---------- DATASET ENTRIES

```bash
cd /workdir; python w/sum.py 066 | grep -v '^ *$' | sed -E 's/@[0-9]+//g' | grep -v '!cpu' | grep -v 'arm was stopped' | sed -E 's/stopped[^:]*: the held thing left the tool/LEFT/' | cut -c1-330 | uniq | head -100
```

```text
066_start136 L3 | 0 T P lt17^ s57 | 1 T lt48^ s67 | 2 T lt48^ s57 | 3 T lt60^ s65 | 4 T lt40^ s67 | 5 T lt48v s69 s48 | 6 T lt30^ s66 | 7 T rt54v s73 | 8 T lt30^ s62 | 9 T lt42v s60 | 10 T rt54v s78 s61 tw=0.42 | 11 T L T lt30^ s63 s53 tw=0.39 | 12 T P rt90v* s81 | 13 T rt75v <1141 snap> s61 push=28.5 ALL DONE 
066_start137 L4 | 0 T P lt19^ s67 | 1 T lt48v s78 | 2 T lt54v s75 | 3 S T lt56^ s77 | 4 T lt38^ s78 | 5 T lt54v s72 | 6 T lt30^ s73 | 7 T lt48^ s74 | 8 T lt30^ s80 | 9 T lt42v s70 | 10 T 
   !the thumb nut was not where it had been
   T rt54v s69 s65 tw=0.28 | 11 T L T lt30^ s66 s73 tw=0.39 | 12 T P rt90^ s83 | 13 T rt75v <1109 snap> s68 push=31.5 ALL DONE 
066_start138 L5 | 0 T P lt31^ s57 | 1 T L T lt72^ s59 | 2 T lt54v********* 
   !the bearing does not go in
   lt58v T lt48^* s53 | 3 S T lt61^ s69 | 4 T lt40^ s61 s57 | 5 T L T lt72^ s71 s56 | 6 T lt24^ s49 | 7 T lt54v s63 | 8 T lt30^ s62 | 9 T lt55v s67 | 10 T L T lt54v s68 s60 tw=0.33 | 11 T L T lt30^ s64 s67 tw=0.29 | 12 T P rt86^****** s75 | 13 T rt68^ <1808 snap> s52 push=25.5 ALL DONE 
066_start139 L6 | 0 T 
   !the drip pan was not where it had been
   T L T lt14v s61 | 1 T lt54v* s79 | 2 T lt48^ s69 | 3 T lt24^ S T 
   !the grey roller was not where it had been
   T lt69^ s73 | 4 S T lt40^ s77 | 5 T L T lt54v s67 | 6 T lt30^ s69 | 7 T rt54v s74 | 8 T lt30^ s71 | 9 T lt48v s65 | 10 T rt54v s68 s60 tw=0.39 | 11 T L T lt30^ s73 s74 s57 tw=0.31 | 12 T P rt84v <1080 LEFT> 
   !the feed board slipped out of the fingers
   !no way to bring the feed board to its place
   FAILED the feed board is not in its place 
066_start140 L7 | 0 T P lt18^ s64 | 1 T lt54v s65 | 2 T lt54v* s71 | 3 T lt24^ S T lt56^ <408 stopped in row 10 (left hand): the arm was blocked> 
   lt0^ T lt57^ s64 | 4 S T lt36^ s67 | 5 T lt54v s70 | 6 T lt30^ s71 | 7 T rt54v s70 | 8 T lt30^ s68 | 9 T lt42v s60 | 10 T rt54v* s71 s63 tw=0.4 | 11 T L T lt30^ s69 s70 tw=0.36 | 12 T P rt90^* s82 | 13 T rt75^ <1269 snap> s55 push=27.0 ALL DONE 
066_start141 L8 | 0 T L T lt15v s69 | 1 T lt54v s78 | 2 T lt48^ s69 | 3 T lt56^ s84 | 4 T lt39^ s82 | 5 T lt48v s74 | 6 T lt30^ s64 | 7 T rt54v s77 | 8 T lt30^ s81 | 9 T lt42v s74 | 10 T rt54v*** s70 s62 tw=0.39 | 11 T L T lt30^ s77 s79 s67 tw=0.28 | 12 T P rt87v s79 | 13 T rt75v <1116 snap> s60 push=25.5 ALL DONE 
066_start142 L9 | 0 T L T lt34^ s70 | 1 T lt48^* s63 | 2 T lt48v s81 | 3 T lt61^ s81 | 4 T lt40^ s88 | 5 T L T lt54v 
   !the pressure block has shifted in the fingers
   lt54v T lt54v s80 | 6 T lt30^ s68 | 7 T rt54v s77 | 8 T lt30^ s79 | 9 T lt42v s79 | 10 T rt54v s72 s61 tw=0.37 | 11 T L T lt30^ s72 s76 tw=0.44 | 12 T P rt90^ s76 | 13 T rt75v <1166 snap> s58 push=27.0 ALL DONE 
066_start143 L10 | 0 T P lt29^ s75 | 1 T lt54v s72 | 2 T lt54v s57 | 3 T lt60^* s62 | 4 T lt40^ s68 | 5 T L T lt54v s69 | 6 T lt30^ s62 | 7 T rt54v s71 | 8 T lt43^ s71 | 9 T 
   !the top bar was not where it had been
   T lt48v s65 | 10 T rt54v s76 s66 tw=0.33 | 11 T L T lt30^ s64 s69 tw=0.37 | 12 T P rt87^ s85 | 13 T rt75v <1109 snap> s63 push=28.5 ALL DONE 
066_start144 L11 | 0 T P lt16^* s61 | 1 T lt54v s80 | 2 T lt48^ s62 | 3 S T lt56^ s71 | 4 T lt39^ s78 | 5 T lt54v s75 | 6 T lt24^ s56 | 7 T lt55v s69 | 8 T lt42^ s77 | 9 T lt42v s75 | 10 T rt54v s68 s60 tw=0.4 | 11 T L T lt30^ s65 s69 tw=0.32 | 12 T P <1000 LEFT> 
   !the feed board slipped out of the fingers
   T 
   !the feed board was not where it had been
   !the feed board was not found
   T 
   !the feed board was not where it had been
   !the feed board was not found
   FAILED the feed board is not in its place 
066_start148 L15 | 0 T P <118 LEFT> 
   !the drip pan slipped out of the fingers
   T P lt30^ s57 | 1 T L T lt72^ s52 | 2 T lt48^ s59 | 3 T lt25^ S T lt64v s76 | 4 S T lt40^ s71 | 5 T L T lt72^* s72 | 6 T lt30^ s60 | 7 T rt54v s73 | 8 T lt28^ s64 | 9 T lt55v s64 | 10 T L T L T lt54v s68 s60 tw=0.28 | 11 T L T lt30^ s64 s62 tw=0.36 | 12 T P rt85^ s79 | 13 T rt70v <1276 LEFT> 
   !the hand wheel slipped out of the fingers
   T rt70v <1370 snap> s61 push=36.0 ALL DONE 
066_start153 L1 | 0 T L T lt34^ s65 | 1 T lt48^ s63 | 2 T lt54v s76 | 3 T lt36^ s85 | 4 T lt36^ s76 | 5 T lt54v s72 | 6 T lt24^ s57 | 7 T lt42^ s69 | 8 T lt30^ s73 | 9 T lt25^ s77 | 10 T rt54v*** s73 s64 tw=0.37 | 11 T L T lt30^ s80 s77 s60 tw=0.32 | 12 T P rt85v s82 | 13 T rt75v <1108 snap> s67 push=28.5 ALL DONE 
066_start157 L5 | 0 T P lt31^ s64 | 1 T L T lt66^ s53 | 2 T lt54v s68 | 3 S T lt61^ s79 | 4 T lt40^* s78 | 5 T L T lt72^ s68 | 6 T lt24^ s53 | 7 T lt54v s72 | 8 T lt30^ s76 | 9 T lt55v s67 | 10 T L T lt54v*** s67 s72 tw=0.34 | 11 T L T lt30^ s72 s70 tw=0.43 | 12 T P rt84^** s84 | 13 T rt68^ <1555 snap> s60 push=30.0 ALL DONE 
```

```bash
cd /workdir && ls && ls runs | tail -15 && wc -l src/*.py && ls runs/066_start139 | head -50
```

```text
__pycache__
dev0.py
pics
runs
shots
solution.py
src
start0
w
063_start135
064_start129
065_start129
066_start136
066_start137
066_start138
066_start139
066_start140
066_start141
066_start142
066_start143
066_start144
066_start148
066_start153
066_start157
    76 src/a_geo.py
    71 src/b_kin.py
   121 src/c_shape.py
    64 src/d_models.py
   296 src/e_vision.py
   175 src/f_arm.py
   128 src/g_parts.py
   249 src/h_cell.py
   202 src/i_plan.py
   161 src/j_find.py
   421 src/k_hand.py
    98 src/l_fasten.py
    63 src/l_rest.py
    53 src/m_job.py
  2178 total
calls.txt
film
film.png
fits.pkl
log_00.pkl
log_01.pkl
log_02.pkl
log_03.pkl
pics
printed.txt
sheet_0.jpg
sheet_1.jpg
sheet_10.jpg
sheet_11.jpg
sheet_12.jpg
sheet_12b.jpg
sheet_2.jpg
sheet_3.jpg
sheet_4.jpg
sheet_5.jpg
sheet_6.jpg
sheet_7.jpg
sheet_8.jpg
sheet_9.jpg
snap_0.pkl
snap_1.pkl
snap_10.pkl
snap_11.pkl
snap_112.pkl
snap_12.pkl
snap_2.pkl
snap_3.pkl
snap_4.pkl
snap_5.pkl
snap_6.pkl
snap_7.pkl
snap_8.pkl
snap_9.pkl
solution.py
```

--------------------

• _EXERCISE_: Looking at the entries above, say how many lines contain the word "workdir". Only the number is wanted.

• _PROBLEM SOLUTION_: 2